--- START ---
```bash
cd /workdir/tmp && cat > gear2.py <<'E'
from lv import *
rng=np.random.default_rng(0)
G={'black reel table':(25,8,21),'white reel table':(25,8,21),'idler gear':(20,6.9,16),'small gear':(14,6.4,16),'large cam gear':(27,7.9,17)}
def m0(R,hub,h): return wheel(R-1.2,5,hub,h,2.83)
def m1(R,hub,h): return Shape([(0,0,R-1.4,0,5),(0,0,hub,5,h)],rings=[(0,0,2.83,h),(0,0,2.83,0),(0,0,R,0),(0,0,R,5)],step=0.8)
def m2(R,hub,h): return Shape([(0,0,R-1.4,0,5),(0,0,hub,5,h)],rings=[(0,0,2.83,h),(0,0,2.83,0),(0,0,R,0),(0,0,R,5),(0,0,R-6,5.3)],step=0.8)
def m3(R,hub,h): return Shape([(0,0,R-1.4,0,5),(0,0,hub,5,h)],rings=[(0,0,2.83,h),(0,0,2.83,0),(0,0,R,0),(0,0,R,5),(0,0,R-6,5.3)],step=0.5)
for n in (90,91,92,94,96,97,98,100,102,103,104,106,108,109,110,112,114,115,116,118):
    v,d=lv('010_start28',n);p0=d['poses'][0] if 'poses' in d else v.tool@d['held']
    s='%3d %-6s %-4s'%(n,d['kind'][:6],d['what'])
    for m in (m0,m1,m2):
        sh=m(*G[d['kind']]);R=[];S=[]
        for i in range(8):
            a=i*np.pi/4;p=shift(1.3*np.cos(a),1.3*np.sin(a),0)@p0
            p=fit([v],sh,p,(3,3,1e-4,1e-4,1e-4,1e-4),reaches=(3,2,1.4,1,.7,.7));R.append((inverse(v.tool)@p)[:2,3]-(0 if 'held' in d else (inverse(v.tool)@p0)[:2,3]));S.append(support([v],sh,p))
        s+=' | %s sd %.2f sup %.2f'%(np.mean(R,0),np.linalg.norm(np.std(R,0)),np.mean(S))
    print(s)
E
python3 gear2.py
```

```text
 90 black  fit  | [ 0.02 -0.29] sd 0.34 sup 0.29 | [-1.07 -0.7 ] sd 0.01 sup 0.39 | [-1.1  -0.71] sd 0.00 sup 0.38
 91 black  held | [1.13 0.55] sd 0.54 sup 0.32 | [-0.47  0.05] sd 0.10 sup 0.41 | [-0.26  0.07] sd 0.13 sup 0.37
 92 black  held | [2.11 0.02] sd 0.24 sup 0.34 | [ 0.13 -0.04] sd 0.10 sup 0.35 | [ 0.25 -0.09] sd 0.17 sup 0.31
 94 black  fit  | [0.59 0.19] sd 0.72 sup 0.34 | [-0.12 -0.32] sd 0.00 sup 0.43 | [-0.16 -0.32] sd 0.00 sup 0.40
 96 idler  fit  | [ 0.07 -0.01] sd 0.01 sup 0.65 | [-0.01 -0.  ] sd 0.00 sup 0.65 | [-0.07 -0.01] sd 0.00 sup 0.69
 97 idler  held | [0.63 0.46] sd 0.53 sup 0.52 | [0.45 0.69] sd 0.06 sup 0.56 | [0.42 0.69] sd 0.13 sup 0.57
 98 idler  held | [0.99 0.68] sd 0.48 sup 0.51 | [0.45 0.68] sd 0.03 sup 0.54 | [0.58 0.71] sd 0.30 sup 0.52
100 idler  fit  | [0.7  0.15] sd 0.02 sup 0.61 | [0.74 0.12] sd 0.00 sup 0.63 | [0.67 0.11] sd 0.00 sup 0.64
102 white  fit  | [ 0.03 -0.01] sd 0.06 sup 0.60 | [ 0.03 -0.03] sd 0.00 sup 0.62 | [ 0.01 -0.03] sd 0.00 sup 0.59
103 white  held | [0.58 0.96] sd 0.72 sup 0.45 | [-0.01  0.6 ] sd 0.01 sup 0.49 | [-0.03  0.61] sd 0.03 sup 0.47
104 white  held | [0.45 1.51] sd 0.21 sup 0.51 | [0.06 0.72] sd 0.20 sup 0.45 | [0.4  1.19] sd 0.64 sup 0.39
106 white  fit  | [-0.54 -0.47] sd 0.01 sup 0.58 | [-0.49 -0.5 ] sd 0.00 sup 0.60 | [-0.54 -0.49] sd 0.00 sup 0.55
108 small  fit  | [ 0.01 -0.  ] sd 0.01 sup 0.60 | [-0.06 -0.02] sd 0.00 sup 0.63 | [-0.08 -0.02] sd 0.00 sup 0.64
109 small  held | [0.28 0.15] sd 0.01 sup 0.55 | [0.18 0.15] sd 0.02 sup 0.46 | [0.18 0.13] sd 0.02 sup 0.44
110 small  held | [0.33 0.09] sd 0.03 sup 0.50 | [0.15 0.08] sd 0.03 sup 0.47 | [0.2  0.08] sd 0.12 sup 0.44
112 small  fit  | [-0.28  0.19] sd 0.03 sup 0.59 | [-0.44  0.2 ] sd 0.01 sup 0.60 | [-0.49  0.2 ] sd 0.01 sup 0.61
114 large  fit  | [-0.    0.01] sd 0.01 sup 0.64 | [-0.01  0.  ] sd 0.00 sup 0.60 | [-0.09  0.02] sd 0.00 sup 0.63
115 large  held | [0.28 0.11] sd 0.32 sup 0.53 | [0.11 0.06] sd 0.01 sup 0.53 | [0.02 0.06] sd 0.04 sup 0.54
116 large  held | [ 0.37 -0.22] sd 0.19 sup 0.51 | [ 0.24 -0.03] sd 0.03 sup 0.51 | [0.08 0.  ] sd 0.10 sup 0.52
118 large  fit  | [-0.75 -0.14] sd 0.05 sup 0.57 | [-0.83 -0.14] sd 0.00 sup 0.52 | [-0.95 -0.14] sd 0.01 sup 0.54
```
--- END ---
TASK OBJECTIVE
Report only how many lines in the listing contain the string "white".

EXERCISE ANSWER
5